Desde mediados de julio en la ciudad se han puesto 77 denuncias relacionadas con estas medidas. La mayoría de las cuales, 51, se han puesto a personas que no llevaban mascarilla.
Además, también dos ciudadanos han sido denunciados por no respetar la distancia entre personas y 8 lo han sido por fumar.
También se han denunciado varios establecimientos: 9 por superar el aforo o no cumplir las normas de seguridad y 7 por infringir los horarios.
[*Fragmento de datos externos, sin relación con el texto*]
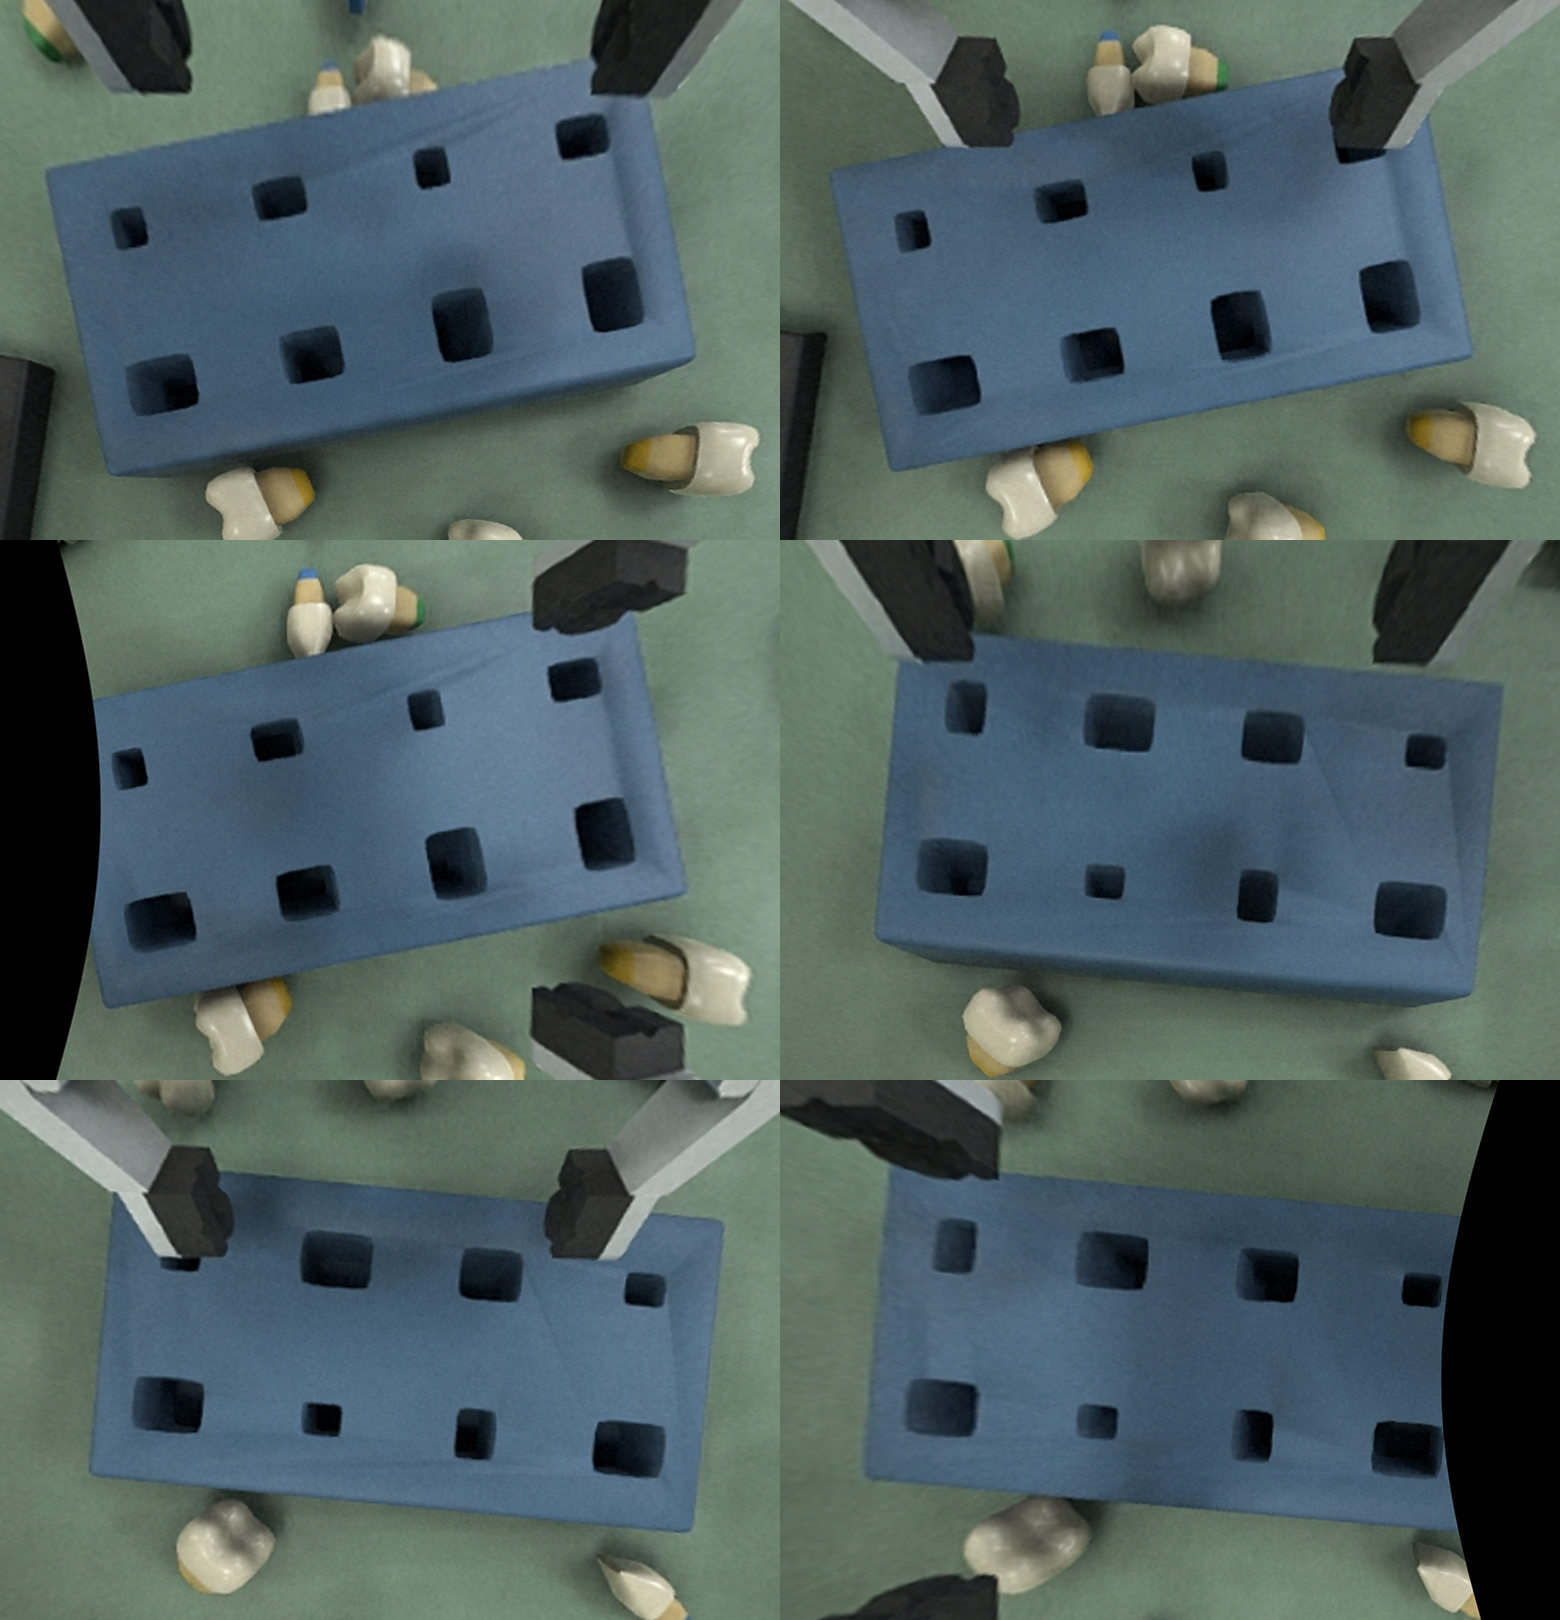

En el marco de estas actuaciones, se ha intensificado la presencia de la Guardia Urbana en espacios abiertos como parques que se han convertido en punto de encuentro de jóvenes tras el cierre del ocio nocturno. Por ejemplo, ayer en el Parque Francolí se hicieron un total de 16 identificaciones a jóvenes.
Además, uno de los jóvenes fue denunciado por no llevar la mascarilla reglamentaria. Estas actuaciones buscan disuadir la práctica del botellón entre los jóvenes, ya que no se cumplen medidas de distanciamiento social y además provocan molestias a los vecinos.